Based on the 1983 hit film of the same name, the musical has been adapted for the stage by Robert Cary and the original screenplay writer Tom Hedley. But whilst the film zips along at a rate of knots, this stage adaptation feels laboured and the overlong running time serves to emphasise shortcomings in the weak plot and poor characterisations.
The principal storyline is of steel mill worker/exotic dancer Alex Owens (Victoria Hamilton-Barritt) who dreams of securing a place at a prestigious dance school. Meanwhile her love interest Nick Hurley, nephew of the steel mill owner, strives hard to rescue inevitable job losses and prove his worth to Alex.
Nick’s valiant efforts at the mill go unrewarded but Alex meets with success and achieves her dream. Subplots involve Alex’s friend Gloria, who is poached by a local strip joint with promises of a glittering career only to be subjected to emotional and physical abuse, and also washed-up Jimmy, Alex’s childhood friend and Gloria’s cousin, whose increasingly desperate actions form the catalyst for the climax of the story. Unfortunately however these key strands are badly written and both plots limp to disappointing conclusions.
Whilst it’s refreshing to see a musical with a mostly original score, it’s also a shame that Robbie Roth’s songs are so instantly forgettable. This is not helped by the fact that Roth and Cary’s lyrics are, at times, corny to the point of laughable. So much so that the familiarity of the finale - in which the audience is treated to the classic song from the film “What a Feeling!” - comes as a real relief.
However, rising from the ashes of this messy material and giving the show the much needed quality it requires are the performers. The slick ensemble dancing is a credit to choreographer Arlene Phillips and the energy levels that she inspires throughout the evening are second to none.

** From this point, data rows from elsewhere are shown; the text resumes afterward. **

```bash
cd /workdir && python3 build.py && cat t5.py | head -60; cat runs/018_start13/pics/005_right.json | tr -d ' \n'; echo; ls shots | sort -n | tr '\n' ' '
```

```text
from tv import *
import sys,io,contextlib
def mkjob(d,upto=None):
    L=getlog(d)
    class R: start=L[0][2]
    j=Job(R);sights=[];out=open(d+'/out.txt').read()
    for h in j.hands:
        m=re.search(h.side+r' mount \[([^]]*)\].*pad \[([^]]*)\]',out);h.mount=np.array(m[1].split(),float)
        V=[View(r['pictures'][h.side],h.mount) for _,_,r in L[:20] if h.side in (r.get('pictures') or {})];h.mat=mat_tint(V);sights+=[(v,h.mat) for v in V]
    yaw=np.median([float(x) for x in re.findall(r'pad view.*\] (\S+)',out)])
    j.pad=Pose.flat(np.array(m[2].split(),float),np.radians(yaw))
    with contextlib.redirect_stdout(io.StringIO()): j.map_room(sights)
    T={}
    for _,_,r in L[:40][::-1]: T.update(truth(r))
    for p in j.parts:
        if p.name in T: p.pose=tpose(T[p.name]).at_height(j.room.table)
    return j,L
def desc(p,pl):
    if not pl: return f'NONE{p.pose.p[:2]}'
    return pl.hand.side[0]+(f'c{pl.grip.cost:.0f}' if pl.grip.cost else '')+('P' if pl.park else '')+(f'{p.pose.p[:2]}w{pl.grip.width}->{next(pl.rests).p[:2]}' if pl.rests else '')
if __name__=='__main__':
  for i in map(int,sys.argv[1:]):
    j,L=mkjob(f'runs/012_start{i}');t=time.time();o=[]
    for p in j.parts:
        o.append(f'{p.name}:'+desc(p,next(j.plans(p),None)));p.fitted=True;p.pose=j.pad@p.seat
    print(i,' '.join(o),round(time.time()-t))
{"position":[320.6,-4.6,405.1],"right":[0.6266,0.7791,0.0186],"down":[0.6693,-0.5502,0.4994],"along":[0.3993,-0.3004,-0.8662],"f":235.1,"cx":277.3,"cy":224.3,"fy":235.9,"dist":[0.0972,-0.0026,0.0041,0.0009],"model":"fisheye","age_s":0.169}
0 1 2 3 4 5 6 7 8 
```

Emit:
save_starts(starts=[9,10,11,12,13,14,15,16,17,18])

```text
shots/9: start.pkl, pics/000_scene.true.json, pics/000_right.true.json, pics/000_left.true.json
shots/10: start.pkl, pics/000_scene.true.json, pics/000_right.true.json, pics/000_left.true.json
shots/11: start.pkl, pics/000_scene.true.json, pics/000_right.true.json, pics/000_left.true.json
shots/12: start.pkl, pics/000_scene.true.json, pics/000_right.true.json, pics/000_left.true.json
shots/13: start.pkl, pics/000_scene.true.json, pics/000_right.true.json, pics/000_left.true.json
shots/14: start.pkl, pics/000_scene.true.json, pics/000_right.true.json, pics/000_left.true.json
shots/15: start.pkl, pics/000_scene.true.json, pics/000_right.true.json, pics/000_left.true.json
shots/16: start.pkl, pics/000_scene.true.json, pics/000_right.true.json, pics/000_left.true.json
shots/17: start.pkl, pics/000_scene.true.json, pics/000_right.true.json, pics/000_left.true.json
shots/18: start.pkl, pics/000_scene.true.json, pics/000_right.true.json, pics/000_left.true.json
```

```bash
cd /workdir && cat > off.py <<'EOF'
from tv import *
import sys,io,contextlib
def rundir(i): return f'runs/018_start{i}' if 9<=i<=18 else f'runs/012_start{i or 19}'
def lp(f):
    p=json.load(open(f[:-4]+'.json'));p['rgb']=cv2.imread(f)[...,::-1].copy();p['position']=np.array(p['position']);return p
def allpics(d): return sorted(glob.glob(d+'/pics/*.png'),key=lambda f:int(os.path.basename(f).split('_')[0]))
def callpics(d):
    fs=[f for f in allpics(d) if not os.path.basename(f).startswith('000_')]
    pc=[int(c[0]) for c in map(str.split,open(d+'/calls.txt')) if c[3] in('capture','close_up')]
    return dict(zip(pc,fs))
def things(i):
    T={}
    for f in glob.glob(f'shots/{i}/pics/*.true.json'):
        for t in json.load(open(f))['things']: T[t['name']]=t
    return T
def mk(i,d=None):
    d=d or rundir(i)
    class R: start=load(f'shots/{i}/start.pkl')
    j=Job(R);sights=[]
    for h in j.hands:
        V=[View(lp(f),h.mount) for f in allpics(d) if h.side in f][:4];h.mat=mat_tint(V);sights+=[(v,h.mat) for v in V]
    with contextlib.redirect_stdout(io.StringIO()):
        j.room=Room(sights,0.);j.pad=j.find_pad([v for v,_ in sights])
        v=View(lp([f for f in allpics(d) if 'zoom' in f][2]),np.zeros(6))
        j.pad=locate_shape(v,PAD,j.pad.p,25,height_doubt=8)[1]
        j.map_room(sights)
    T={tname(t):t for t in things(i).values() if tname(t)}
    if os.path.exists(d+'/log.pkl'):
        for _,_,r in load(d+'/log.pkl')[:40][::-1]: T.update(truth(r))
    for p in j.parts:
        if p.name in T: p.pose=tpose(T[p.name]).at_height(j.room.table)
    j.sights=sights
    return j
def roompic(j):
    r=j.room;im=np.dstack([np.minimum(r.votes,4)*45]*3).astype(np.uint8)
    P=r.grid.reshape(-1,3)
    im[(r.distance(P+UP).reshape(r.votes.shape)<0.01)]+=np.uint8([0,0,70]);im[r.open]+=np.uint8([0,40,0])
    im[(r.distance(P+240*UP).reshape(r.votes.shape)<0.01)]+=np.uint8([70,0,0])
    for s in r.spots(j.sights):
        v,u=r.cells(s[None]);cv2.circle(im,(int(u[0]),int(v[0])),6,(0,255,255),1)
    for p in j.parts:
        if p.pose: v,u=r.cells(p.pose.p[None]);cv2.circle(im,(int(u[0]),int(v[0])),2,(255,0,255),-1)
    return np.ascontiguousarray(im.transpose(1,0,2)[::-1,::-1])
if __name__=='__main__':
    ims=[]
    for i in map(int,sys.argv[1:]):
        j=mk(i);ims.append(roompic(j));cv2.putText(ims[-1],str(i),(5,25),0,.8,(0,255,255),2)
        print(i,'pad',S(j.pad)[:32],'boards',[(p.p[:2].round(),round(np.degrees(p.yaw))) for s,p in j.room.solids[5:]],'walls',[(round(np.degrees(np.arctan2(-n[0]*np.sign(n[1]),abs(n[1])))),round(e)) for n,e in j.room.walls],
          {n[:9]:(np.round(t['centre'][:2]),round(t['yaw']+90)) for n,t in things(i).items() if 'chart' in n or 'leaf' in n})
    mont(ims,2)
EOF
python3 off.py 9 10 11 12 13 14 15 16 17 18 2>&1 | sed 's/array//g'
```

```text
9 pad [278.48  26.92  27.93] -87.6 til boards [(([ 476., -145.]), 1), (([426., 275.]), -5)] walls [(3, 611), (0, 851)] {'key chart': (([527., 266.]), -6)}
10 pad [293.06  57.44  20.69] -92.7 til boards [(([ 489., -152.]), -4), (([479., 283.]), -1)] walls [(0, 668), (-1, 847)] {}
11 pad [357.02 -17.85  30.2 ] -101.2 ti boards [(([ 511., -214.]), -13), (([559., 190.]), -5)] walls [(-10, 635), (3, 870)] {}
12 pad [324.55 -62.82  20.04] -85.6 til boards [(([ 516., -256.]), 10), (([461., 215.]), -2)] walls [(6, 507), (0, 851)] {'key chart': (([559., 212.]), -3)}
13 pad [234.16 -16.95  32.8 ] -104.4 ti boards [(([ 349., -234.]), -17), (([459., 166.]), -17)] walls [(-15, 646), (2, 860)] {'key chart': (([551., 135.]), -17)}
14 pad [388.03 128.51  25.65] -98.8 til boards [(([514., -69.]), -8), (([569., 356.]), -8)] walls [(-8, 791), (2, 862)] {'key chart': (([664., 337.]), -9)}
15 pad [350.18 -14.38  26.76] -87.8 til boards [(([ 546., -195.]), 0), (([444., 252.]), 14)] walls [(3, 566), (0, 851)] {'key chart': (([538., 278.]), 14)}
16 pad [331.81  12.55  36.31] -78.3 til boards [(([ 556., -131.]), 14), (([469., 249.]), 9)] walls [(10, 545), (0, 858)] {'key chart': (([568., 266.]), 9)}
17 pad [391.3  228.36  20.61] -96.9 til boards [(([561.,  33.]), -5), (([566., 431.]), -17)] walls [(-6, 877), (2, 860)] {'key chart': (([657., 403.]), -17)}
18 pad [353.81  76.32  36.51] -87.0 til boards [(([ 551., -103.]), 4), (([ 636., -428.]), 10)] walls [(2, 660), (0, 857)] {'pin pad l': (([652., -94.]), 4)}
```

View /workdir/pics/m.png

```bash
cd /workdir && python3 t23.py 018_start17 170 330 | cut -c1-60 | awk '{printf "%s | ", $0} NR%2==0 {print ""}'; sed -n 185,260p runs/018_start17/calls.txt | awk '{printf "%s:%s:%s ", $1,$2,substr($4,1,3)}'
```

Hamilton-Barritt is a bright new star in the making who dances brilliantly, acts well and has a belting voice. Noel Sullivan isn’t the greatest of actors but makes a reasonable attempt at Nick and there is no questioning the quality of his singing. Bernie Nolan does well in the underwritten role as Alex’s mom, Hannah. As Gloria, Ruthie Stevens is fantastic and deserving of much stronger vocal material. Bruno Langley also fares well as Jimmy, particularly when he has the chance to showcase his fine voice in the second act.
The small orchestra under the direction of Dave Rose sound excellent and never drown out the singing, although the volume is noticeably, and annoyingly higher during the dance-only sequences. Also excellent is Paul Farnsworth’s rusty set, which makes effective use of sliding panels to enable slick scene changes and also a bridge to break up the square box design required to facilitate the dancing.
Despite its shortcomings Flashdance is a reasonably fun night out and if you are after a high-concept, no-brainer package, then this might just be the show for you.